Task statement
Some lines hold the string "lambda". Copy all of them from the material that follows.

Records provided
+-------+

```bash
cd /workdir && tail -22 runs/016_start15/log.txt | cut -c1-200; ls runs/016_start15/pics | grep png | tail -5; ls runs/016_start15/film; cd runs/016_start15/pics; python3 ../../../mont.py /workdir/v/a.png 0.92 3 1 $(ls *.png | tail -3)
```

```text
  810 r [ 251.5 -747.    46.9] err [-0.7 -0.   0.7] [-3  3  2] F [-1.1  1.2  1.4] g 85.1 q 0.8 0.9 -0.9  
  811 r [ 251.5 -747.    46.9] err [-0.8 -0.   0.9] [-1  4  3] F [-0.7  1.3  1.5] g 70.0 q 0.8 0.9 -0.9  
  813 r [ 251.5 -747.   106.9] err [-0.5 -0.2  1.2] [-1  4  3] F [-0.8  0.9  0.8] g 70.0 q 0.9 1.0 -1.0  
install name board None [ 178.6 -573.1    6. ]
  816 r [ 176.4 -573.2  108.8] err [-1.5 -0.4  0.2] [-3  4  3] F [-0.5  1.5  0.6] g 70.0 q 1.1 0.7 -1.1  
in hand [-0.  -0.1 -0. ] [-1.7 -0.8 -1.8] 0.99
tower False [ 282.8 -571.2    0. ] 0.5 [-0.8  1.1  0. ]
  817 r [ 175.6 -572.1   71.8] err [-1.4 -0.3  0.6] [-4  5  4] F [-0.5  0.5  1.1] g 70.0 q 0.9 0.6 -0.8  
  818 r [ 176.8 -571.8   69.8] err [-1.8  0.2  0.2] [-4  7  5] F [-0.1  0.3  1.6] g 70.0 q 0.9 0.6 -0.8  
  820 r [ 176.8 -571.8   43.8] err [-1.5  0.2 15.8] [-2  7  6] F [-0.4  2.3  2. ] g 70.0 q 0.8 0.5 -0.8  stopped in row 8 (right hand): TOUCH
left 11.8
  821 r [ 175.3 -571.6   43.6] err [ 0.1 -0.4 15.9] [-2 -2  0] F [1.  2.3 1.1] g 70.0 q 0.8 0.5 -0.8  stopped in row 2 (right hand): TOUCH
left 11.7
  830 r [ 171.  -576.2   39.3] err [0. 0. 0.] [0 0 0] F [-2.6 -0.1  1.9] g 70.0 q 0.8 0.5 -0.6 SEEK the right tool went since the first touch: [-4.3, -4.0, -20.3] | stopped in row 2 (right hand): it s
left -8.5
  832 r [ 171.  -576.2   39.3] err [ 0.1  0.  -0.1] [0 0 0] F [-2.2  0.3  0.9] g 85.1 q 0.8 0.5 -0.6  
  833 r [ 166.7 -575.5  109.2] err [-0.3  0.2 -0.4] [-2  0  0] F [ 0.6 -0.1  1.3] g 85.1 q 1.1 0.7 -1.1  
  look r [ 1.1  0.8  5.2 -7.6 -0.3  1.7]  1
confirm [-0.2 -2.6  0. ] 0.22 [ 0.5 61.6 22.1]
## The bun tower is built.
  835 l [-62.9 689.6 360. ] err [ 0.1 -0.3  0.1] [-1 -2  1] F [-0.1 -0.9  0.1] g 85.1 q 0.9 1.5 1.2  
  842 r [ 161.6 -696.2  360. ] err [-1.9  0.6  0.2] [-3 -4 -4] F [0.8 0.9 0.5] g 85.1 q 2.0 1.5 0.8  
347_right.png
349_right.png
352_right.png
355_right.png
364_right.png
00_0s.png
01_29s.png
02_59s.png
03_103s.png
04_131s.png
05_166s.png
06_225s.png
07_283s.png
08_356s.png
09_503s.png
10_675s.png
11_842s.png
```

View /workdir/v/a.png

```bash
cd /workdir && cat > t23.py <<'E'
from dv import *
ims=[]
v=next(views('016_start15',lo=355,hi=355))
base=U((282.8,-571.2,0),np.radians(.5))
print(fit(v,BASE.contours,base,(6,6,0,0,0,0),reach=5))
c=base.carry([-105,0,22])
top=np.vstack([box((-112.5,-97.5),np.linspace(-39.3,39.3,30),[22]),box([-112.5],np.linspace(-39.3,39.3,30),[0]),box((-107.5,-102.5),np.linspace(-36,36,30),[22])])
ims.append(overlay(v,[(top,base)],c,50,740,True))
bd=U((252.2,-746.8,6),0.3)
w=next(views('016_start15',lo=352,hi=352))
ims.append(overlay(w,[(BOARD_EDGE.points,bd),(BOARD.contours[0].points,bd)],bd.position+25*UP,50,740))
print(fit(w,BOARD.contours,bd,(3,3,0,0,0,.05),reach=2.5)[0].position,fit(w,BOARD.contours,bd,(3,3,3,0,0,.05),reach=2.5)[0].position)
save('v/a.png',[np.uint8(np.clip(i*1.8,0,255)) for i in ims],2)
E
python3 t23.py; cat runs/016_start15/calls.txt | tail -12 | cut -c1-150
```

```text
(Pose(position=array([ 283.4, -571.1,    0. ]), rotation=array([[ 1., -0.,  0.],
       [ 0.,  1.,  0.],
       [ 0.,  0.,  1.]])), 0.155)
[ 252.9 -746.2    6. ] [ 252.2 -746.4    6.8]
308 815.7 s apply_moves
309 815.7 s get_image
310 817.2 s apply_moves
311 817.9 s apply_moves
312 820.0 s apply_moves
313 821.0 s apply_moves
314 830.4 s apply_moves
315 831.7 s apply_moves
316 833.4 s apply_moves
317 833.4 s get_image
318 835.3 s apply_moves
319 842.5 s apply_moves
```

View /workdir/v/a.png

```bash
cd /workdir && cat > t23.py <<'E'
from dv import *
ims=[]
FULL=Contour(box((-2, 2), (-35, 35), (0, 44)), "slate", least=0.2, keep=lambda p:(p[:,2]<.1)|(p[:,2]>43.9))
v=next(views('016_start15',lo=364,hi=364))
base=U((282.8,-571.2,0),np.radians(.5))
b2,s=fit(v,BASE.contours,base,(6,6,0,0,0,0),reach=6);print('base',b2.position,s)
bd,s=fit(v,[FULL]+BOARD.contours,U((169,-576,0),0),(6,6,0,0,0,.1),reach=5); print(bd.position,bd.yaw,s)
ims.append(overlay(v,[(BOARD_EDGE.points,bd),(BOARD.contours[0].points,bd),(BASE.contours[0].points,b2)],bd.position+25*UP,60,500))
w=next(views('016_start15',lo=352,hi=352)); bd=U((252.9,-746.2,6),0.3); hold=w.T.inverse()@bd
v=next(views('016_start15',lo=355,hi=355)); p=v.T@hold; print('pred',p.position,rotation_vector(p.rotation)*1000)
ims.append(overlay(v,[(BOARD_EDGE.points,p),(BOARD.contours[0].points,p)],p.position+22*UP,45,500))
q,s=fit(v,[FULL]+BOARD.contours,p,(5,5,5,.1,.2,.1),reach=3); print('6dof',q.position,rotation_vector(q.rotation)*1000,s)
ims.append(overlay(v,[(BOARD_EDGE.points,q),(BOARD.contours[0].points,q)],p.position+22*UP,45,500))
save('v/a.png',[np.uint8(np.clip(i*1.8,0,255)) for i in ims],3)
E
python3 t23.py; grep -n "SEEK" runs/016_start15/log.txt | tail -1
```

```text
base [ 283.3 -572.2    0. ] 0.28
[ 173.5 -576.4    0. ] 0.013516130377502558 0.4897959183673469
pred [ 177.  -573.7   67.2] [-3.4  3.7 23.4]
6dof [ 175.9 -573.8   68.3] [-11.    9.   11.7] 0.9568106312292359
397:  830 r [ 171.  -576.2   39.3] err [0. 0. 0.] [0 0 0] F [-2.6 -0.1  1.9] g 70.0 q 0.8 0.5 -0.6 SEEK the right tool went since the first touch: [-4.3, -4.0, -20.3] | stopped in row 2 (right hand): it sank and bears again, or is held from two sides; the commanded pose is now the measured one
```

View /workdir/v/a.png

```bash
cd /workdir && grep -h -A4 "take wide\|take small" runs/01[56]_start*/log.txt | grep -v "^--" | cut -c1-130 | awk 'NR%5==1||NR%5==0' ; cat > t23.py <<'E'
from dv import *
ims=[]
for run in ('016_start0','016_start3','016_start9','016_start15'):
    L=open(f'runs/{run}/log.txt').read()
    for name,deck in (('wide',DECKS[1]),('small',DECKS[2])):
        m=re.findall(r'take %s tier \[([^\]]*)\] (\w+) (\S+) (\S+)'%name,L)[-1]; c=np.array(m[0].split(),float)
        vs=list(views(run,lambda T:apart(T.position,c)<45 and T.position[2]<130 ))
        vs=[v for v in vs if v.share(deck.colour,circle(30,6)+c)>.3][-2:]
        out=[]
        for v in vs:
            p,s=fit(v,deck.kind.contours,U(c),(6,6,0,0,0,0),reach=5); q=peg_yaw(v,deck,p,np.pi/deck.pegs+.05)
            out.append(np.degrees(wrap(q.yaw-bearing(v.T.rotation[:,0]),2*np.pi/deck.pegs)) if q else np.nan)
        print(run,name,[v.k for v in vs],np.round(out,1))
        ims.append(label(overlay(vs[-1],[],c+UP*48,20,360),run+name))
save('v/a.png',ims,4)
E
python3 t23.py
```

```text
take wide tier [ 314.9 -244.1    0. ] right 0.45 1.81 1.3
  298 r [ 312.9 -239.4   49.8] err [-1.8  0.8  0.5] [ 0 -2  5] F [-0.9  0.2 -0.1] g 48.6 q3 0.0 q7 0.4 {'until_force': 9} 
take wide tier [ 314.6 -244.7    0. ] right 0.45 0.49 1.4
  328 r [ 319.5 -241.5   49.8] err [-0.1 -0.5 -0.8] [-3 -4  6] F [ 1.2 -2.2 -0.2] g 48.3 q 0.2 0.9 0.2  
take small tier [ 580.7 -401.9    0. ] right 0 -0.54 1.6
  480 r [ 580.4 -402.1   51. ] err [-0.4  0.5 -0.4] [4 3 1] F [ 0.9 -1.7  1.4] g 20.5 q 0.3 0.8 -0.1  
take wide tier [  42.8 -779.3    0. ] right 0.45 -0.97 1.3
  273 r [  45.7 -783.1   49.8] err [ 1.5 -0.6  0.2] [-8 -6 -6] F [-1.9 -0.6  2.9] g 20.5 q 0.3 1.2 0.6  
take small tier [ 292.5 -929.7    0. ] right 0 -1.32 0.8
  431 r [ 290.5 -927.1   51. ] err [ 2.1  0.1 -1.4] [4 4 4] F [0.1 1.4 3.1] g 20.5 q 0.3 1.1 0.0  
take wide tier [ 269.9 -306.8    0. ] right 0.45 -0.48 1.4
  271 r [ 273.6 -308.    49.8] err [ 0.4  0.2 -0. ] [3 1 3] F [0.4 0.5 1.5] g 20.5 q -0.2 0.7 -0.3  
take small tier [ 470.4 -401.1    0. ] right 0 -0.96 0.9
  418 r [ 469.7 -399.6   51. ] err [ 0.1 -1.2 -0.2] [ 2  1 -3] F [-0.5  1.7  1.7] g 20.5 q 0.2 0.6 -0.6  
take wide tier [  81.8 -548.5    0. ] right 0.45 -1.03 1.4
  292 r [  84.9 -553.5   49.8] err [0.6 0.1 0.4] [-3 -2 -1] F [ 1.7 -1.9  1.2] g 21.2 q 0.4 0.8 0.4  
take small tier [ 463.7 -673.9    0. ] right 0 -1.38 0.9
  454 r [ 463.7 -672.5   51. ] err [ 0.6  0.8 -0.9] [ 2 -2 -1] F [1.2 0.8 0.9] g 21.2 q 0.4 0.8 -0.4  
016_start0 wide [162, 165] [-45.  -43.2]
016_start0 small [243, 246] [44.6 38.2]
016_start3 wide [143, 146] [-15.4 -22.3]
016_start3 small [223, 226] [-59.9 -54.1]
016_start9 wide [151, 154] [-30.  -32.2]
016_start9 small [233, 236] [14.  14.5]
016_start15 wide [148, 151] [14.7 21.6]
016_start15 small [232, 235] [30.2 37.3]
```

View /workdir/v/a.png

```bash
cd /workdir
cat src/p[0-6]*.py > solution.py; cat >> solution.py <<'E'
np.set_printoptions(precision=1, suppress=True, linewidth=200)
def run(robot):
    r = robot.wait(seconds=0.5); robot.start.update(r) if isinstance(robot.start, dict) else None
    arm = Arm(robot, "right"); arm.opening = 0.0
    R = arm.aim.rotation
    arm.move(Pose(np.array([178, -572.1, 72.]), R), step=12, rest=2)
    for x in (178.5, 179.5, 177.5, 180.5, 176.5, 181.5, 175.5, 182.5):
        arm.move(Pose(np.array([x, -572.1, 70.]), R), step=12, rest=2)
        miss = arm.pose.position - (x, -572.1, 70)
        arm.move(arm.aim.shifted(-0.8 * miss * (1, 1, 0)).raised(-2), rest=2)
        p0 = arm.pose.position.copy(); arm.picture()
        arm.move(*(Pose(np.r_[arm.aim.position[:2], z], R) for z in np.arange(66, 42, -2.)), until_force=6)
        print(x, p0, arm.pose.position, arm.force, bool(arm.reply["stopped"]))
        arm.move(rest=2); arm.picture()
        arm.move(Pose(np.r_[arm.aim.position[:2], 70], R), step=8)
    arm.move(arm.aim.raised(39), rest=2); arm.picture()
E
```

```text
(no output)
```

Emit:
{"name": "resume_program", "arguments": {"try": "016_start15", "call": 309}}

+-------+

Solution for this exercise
FULL=Contour(box((-2, 2), (-35, 35), (0, 44)), "slate", least=0.2, keep=lambda p:(p[:,2]<.1)|(p[:,2]>43.9))
        vs=list(views(run,lambda T:apart(T.position,c)<45 and T.position[2]<130 ))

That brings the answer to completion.